XL agrees to sell life reinsurance business for $570m
XL Insurance (Bermuda) Ltd has agreed to sell its life reinsurance operation to GreyCastle Holdings Ltd for $570 million.
GreyCastle Holdings is described as “a newly-formed Bermuda company whose shareholders include large family offices and university endowments that are long-term investors”.
XL announced the run-off of its life reinsurance business in 2009.
At the completion of the sale of XL Life Reinsurance (SAC) Ltd (XLLR), XLLR will reinsure the majority of XL’s life reinsurance business via 100 percent quota share reinsurance. This transaction covers a substantial portion of XL’s life reinsurance reserves.
XL Group CEO Mike McGavick said: “While complex, as driven by the nature of our life reinsurance businesses and our objective of maximising value for XL shareholders, the real benefit of this transaction is clear and simple: XL has now dealt with the vast majority of its life reinsurance business, and has thereby taken another strong step forward in its drive to deliver top-quintile return on equity and book value growth from its core property and casualty operations.”

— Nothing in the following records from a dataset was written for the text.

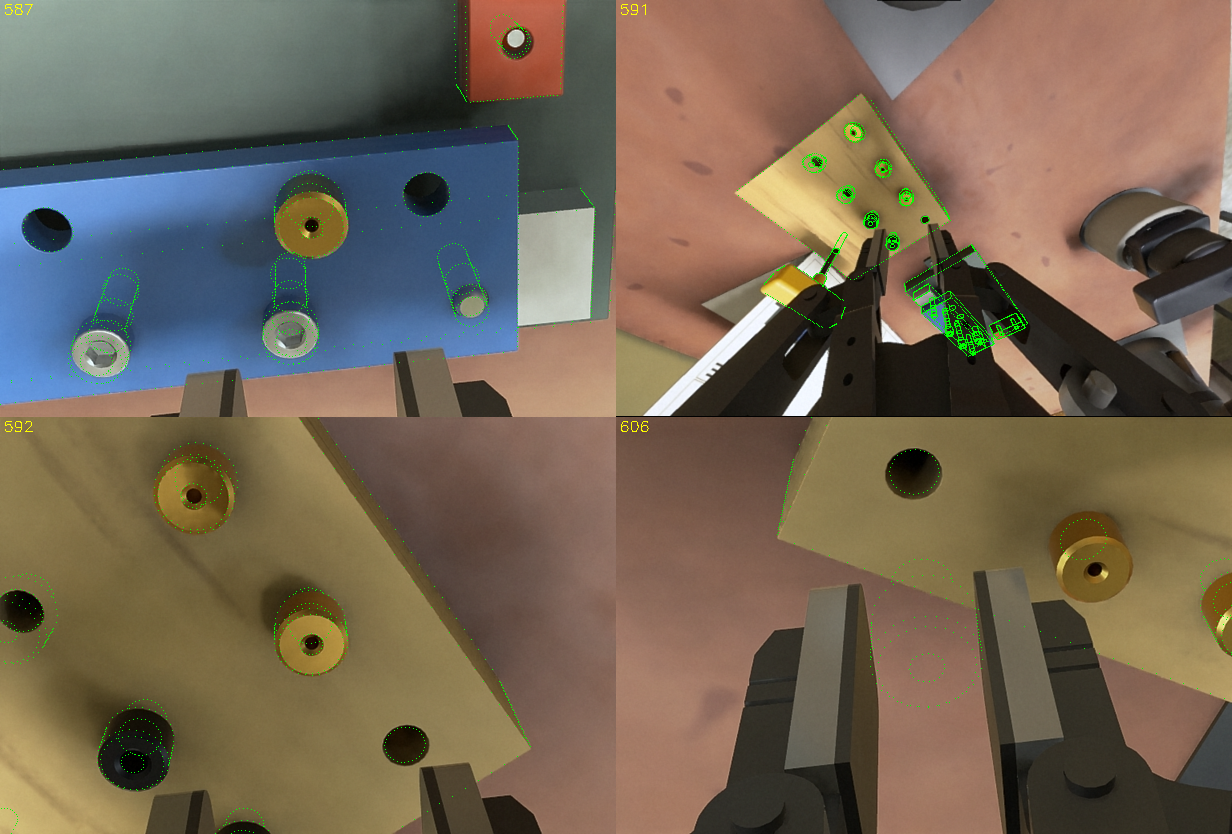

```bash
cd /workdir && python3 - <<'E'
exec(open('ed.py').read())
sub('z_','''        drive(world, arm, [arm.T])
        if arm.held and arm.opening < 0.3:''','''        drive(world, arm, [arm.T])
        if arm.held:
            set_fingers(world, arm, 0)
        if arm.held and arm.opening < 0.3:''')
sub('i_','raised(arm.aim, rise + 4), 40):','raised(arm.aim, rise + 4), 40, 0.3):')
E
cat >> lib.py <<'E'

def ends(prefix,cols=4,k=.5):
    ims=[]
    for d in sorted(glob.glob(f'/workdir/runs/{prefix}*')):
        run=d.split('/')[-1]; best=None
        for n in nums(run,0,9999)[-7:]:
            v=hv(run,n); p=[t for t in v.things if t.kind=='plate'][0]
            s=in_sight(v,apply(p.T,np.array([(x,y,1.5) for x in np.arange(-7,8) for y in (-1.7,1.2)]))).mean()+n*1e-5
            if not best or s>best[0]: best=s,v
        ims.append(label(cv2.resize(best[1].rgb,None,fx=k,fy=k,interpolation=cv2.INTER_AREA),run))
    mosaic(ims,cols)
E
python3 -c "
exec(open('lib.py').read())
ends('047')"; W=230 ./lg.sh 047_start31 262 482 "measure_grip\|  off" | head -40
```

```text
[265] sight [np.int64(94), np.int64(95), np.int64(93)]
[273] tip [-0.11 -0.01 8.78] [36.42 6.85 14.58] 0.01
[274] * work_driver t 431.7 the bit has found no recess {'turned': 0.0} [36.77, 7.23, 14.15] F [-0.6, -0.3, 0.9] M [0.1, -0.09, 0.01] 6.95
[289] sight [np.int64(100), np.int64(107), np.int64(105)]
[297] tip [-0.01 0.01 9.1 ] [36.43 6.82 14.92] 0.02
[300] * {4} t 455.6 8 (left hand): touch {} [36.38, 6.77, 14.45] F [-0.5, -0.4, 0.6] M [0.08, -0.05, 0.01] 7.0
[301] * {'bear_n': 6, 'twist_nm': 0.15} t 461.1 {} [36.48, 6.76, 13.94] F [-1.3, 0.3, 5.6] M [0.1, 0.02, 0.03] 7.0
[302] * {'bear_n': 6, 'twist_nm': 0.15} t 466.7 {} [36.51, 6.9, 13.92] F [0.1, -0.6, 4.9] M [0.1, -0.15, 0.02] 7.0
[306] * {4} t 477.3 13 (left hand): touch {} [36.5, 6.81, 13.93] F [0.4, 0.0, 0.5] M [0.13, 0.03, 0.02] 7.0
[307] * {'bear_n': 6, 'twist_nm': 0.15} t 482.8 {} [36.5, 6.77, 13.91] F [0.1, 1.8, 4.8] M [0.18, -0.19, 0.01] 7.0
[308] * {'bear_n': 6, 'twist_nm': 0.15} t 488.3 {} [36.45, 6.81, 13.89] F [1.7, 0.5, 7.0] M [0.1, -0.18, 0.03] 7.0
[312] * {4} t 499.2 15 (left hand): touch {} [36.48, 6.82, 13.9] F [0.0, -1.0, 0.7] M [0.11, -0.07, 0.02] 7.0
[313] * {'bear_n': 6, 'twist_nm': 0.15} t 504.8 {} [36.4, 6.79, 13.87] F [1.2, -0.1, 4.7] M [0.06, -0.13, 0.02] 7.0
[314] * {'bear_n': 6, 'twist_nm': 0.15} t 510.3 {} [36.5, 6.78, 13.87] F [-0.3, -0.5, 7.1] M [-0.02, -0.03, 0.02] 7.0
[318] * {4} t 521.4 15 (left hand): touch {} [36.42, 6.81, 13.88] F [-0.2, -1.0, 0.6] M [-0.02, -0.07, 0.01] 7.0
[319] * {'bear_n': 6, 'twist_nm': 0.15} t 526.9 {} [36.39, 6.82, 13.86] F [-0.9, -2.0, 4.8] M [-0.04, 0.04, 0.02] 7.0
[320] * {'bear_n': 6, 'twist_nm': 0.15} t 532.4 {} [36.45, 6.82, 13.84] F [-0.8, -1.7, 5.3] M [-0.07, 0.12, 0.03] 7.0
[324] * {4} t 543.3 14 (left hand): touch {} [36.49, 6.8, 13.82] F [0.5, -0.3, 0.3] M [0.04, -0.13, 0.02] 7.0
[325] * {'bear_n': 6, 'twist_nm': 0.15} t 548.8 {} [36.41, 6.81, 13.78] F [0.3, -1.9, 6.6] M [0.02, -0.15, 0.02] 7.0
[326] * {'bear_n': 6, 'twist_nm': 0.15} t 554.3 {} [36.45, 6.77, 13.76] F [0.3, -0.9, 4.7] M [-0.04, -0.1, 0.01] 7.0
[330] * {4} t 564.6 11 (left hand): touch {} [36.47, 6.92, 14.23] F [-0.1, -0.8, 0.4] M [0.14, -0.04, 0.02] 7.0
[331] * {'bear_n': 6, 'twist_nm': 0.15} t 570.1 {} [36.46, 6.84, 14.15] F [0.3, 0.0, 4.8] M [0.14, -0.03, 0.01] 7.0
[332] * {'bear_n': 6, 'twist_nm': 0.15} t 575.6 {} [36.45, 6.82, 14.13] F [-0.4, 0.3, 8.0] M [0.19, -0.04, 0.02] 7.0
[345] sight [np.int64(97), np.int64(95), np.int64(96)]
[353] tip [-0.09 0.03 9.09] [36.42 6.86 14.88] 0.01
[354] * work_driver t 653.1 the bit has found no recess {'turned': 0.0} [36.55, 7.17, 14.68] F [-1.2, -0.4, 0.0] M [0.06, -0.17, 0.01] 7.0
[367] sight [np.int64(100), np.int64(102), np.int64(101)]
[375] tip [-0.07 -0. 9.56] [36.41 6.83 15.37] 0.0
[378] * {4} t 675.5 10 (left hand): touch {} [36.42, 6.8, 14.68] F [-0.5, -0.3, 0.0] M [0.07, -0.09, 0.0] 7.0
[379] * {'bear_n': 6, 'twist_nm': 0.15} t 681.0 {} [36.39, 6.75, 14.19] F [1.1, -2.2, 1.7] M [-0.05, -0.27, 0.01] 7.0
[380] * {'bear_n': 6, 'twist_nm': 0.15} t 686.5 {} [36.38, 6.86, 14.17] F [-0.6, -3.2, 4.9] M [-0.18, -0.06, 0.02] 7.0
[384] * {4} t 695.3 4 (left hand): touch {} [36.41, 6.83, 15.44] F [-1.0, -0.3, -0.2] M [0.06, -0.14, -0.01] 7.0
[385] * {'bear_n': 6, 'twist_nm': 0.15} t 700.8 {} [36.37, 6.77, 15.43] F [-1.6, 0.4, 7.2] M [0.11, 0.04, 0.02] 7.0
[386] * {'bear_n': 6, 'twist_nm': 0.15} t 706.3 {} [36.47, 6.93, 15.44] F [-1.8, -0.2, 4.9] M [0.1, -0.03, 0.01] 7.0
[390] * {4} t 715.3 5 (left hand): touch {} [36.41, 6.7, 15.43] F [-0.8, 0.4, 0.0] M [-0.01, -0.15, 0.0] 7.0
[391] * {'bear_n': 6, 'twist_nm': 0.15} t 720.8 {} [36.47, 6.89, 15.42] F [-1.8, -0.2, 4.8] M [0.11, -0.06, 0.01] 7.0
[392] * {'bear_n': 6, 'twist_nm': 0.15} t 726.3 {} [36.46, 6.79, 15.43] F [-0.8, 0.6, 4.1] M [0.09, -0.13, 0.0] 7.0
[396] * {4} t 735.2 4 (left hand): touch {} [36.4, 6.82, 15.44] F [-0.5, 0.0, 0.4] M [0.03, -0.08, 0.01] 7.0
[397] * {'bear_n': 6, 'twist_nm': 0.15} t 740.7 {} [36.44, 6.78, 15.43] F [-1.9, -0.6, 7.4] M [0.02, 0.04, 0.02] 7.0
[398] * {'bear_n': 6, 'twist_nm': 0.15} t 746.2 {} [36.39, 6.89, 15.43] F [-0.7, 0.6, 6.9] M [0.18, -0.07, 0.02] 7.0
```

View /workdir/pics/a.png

At March 31, 2014, XL had total US GAAP policy benefit reserves relating to its life operations of approximately $4.8 billion. Upon completion of the transaction, XL will retain approximately $438 million of reserves related to disability, accident and health policies and US term assurance in its Life operations segment and will record a reinsurance recoverable from XLLR of $4.4 billion.
XL estimates that the March 31, 2014 pro forma effect of the transaction would be an overall reduction in book value of approximately $585 million and an estimated after-tax net loss of approximately $580 million.
“This estimate is subject to changes in the mark-to-market value of the underlying investment portfolio and other adjustments from March 31, 2014 through completion of the transaction,” XL added.
Rating agency AM Best said last night that the financial strength rating of A (excellent) of the property and casualty subsidiaries of XL would remain unchanged.
“AM Best notes, the impact of Best’s Capital Adequacy Ratio (BCAR) is considerably lower than the actual book value loss and has little consequence in the claims-paying ability of the company,” Best stated last night.
XL chief financial officer Peter Porrino said: “This transaction meaningfully reduces the risk profile of the company, which gives us additional flexibility to pursue capital management initiatives, including an expectation of buying back an additional $300 million of shares in 2014 over amounts previously contemplated.”
The transaction is expected to be completed in the second quarter of 2014 and is subject to satisfaction of regulatory conditions.